Today it seems as though every other company, irrespective of industry, is shouting from the rooftops about their carbon neutral operation and recycled packaging.

So would it be possible for a jewellery business to succeed in the modern world without incorporating sustainable business practices? Cristina Osés Gutiérrez, graduate of London art school Central St Martins which offers a jewellery design course, asks that very question…

When I started researching for my MA dissertation, I was surprised at the radically different approaches companies take to both making their operation sustainable and informing customers of their efforts in this quarter. Up and down the supply chain it varies dramatically.


Although a lot of work is being done, it is clear that opacity is the traditional way of working in the jewellery sector. To change this will take time and effort.

Our society is fast-changing and the jewellery sector has a golden opportunity to update itself.

With the extended use of social media, the flow of information and the direct communication between consumers and jewellers and retailers has increased exponentially – especially this last year with the COVID-19 pandemic.

The tools are out there, but the way they are used depends on each brand decisions.
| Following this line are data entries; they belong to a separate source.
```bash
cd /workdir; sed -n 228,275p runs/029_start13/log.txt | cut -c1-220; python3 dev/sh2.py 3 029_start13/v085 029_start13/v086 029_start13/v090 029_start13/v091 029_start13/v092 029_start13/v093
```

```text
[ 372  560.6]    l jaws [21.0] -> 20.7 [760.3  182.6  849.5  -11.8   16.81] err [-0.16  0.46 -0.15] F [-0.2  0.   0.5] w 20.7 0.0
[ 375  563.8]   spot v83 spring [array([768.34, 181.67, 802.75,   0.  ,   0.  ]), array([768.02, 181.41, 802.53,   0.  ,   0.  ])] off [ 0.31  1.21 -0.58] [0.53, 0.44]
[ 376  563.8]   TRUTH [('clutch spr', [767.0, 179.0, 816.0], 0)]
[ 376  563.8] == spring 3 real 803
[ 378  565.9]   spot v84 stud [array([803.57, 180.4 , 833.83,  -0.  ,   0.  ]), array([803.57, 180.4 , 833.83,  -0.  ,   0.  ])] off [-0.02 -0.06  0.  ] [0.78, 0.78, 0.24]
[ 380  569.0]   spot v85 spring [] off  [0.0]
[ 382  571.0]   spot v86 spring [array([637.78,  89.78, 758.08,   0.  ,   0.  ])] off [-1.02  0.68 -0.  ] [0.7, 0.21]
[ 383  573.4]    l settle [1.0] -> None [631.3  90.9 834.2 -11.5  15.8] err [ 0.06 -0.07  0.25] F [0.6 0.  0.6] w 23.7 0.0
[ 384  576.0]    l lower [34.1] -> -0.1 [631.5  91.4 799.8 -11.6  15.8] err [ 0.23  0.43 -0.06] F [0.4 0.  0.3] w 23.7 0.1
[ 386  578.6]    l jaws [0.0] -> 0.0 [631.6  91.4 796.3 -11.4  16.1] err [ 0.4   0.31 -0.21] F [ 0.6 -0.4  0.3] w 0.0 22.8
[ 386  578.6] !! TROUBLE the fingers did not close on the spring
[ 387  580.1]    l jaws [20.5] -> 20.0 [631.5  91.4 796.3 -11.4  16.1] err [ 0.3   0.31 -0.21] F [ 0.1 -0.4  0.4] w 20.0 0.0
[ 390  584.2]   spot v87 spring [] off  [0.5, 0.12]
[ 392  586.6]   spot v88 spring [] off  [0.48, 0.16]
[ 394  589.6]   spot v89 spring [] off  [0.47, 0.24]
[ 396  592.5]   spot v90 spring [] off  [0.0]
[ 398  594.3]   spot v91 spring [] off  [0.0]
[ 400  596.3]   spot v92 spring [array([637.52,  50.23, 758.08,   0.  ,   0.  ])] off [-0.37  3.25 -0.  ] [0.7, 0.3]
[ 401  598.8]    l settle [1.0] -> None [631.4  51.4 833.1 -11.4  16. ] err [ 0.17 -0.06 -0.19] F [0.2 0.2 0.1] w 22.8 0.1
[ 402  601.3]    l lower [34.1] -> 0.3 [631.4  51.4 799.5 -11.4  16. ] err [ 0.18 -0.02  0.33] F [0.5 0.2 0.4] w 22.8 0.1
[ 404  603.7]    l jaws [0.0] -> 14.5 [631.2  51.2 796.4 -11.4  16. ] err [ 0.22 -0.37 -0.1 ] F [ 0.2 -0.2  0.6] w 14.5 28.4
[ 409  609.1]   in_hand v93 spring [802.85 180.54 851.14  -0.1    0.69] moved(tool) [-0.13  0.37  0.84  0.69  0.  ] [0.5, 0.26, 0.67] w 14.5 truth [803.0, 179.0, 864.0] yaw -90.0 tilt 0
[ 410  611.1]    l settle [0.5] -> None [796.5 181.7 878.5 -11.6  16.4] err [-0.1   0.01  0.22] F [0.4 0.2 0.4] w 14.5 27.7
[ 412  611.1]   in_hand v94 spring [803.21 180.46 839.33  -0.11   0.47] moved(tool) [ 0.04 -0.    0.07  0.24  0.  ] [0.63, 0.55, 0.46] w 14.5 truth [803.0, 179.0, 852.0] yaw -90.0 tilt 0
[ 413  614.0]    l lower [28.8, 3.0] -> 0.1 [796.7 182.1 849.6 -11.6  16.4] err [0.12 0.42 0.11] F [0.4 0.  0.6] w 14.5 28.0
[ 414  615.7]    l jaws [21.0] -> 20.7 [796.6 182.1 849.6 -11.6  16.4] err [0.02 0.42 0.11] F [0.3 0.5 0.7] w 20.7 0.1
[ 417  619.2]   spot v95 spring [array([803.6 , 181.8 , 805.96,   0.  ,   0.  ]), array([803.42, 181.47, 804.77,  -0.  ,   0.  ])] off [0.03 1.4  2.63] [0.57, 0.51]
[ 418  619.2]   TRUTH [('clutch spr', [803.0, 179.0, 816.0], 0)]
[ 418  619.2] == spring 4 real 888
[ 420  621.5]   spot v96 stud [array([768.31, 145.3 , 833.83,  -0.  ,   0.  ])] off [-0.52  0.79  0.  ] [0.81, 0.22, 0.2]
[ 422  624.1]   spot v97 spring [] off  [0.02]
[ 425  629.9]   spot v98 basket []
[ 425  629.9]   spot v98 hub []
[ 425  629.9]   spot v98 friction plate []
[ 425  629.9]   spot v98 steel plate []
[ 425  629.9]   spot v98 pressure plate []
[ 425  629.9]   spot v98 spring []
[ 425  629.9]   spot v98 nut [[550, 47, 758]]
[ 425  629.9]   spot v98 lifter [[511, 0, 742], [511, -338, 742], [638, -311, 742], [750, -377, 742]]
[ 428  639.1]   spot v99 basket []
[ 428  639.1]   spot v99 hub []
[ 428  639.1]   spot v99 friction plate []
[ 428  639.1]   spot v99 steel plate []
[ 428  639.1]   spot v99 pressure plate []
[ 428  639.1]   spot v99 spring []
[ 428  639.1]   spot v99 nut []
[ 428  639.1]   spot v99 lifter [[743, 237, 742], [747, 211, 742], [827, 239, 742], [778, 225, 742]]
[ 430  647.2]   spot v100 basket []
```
There are no clear definitions for those concepts, and this is a big issue. To find out what words like ‘sustainable’ or ‘ethical’ or even ‘recycled’ really mean for any given brand, we need to rely on their will to explain it.

Some companies will give context and will explain it thoroughly. Others, maybe most, won’t.

According to my research, consumers would feel more comfortable knowing the provenance of the pieces (79%).

This high number becomes more relevant if you consider that most of them (68%) have never heard about sustainable jewellery at all.

Also, according the National Association of Jewellers (NAJ) research from last year, one in 10 consumers who have purchased jewellery in the past five years say that they have previously had a negative experience whilst making a purchase.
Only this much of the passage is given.